The Quality Assurance (QA) Module is an add-on for EthoVision XT that helps you protect your data and creates log files so you can easily keep track of everything that goes on during a project. It has been developed together with researchers and laboratory technicians from large pharmaceutical companies to facilitate compliance with quality assurance protocols and guidelines.
Why use the QA Module?
It is important to conduct research according to the highest quality standards. In order to obtain reliable and reproducible results, in-vivo animal research must be designed, conducted, analyzed and reported with appropriate rigor and robustness. Quality assurance is important in several steps of your study, from animal breeding, housing and feeding to data collection and analysis. Protocols and documentation play a crucial role in quality management. The QA Module helps you in an easy and efficient manner. The QA Module is of benefit for any EthoVision user who works in an industrial context. It is of particular value for EthoVision studies conducted under Good Laboratory Practice guidelines.
How does the QA Module help?
The QA Module is an add-on for EthoVision XT that provides user management and logging functionality. This allows you to very efficiently keep track of what goes on during the experiment and prevent intentional and unintentional data modification. Your data is safe and logs are created automatically.

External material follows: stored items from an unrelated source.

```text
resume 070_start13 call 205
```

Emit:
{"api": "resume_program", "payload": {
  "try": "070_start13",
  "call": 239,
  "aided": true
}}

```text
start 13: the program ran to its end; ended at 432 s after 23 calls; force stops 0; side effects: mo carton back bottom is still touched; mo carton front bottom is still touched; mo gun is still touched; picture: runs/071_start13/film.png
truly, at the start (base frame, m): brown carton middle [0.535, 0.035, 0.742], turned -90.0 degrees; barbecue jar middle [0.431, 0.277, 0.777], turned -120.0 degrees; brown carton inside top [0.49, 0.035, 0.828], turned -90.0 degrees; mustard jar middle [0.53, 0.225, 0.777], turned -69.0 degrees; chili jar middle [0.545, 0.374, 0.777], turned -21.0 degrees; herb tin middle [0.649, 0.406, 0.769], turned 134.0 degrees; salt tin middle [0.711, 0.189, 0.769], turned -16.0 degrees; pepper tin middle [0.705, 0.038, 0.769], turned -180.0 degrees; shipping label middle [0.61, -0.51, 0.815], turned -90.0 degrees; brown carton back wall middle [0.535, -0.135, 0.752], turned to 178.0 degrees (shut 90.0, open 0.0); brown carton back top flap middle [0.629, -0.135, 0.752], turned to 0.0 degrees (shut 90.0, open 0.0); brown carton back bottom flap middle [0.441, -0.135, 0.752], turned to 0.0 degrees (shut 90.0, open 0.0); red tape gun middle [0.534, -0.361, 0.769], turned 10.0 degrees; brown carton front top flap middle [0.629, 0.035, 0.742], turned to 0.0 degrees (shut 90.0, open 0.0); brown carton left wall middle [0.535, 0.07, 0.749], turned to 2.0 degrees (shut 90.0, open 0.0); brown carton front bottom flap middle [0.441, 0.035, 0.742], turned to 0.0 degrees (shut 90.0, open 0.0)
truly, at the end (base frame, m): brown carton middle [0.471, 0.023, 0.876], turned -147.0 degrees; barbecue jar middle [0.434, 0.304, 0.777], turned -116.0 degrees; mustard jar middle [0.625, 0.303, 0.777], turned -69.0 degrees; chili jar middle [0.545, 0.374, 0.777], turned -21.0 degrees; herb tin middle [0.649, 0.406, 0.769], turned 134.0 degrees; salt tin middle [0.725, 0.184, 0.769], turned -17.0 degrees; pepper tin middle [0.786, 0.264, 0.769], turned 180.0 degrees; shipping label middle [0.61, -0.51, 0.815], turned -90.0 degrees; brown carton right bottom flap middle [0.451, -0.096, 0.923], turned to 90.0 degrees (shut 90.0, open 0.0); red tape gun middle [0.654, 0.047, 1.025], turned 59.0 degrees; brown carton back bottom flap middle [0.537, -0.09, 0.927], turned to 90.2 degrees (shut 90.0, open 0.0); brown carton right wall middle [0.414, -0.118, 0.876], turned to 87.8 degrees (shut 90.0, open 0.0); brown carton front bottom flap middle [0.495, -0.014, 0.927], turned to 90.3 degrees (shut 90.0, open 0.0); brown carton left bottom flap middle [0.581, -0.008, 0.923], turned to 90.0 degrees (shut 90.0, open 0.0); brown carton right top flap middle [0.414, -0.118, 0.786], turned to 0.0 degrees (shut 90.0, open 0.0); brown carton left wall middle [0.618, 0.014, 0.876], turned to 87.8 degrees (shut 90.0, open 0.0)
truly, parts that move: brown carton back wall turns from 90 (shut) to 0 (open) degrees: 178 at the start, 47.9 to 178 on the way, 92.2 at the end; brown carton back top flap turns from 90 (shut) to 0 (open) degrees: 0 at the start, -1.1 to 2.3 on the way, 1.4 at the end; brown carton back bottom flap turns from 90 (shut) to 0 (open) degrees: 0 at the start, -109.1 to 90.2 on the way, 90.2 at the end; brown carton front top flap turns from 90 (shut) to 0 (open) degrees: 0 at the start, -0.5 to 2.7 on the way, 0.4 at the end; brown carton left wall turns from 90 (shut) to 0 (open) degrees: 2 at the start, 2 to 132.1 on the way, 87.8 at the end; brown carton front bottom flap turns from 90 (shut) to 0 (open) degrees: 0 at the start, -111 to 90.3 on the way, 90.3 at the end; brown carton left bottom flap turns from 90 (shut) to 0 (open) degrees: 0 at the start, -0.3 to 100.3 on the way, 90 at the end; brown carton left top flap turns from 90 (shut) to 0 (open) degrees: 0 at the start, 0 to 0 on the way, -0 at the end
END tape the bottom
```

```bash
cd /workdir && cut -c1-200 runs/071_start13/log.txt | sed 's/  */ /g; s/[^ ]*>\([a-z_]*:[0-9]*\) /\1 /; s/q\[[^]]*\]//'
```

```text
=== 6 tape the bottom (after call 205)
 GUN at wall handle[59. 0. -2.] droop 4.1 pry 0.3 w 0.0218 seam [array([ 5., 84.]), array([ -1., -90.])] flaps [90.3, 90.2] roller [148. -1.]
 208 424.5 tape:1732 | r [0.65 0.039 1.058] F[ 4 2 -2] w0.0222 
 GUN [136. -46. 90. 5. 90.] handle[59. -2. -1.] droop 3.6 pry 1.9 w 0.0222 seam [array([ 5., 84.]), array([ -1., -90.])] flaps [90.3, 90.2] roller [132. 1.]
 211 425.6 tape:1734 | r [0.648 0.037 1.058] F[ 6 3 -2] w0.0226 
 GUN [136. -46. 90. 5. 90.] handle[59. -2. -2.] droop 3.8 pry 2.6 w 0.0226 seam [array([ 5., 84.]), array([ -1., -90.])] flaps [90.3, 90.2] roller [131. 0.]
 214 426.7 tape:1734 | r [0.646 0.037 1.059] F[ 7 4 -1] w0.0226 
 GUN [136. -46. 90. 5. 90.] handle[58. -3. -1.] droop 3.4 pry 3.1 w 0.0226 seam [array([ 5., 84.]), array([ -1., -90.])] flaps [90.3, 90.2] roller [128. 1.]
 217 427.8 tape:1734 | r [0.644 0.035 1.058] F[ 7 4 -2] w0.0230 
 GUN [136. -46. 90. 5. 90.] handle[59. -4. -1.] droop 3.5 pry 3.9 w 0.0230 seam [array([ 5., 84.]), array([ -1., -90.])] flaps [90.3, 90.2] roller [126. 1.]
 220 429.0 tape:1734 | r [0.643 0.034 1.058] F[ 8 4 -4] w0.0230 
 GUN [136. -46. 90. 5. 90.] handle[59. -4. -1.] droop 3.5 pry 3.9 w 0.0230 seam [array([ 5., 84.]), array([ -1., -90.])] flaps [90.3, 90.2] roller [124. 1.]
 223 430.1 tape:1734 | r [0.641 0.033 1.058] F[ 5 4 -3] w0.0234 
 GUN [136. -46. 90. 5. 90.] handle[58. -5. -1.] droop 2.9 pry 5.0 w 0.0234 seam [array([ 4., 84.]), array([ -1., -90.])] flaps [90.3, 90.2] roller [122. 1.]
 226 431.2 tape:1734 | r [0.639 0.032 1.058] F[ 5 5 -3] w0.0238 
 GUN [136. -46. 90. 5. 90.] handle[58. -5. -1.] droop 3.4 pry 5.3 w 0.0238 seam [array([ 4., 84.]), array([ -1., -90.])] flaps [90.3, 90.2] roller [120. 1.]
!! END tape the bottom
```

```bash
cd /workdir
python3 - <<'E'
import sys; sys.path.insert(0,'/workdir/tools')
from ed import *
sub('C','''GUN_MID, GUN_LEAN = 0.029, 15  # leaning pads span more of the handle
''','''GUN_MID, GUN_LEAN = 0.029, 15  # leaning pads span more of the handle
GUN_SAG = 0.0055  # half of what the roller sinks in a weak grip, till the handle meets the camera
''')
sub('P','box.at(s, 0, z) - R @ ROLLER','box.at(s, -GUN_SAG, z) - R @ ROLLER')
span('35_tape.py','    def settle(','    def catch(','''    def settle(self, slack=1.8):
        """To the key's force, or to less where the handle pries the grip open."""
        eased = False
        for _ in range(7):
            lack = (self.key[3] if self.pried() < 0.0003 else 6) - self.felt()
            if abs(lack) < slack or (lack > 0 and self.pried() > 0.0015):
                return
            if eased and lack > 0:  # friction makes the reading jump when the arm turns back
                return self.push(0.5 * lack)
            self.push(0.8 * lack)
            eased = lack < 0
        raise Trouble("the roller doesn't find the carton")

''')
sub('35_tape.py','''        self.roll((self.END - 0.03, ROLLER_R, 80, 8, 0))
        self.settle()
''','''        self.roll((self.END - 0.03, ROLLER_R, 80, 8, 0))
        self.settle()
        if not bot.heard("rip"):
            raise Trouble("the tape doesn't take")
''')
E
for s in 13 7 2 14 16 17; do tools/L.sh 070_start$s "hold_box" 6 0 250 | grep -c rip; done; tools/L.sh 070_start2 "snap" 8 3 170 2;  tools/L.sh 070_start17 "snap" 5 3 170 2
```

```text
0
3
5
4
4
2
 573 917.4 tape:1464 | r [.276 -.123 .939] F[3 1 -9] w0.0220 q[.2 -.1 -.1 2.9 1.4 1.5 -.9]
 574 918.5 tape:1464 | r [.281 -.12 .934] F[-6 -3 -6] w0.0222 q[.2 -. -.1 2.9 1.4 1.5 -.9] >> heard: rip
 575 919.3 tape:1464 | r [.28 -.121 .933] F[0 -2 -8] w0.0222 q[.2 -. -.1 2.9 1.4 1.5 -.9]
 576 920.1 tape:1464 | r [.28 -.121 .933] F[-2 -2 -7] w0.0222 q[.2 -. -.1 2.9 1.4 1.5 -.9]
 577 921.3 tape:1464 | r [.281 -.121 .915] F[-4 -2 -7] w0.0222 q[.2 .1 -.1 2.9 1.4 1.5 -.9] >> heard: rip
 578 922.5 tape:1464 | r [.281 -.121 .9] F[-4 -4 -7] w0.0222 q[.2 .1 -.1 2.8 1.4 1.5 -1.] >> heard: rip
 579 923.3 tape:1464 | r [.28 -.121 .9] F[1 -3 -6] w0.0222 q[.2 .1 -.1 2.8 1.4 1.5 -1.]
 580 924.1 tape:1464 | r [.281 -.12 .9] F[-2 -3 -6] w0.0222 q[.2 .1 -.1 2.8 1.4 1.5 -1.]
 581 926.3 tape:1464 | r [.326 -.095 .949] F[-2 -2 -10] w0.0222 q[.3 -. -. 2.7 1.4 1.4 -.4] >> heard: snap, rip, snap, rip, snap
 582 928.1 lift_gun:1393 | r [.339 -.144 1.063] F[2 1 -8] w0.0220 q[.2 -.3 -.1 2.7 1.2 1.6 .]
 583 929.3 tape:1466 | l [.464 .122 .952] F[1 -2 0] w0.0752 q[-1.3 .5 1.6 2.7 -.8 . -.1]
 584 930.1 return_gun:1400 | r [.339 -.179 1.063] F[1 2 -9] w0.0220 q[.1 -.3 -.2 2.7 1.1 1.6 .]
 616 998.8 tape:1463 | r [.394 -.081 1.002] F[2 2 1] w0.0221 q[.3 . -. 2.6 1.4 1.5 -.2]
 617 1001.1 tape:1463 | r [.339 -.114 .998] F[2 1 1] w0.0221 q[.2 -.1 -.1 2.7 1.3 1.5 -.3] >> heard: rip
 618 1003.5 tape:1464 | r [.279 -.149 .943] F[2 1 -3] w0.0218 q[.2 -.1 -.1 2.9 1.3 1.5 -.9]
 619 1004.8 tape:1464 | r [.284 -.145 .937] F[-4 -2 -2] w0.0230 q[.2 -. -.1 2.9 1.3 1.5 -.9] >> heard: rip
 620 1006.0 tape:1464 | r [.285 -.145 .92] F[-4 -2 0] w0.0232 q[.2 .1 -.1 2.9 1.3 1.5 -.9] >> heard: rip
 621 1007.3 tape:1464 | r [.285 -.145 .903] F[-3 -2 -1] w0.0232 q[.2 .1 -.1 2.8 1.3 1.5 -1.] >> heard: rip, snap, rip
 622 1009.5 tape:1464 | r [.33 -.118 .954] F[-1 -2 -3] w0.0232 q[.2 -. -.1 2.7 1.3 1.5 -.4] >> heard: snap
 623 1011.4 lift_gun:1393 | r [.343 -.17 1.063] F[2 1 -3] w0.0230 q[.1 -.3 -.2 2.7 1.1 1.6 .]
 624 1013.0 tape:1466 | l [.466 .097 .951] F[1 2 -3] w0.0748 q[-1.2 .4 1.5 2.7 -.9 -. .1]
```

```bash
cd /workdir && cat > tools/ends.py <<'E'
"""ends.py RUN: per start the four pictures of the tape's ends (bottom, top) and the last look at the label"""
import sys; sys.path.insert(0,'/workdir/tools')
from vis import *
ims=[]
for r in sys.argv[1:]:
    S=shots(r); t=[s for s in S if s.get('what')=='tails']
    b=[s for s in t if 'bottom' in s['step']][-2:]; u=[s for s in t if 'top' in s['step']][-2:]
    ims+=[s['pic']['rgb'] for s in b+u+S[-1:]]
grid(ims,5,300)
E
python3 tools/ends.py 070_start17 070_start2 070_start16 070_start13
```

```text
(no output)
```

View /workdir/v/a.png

User management means you can assign different rights to different users of EthoVision XT. You can prevent certain users to access certain projects (including GLP-compliant projects) altogether, and give other users specific rights that fit their role (e.g. professor, student, technician) in the study. Rights that can be assigned include:
- User management (add and remove users and assign rights)
- Preferences for use of the EthoVision XT software
- Experiment management (create experiments, make backups)
- Experiment settings
- Trial planning
- Arena settings / trial control / detection settings
- Acquisition (change settings a carry out acquisition)
- Import external data
- Edit tracks
- Edit track smoothing, data profiles, and analysis profiles
- Delete trials and clear log
The QA Module delivers several logs. The General log file provides a time-stamped list of user actions such as the creation of a new experiment, start and stop of an experiment, assigned users and user rights, and errors. Experiment log files document everything that happens from the moment you start acquiring data. It takes a snapshot of all the settings in the experiment and all changes that happen after that if they might affect your data. Both logs files are easily exported in HTML format and can be used for your Data Quality Report.
EthoVision XT allows you to create templates. For experiments that have to meet certain quality standards, creating such templates are a very useful feature.
Good Laboratory Practice
The QA Module is compliant with 21 CFR Part 11 (see FDA), the regulations on electronic records and electronic signatures for studies conducted under Good Laboratory Practice (GLP). GLP is a quality system for research laboratories to try to ensure the uniformity, consistency, reliability, reproducibility, quality, and integrity of chemical non-clinical safety tests. The regulations for GLP are described under the Code of Federal Regulations.
Part 11 defines the criteria under which electronic records and electronic signatures are considered trustworthy, reliable, and equivalent to paper records. For Europe, the GLP rules have been compiled and adapted by the Organization of Economic Cooperation and Development (OECD).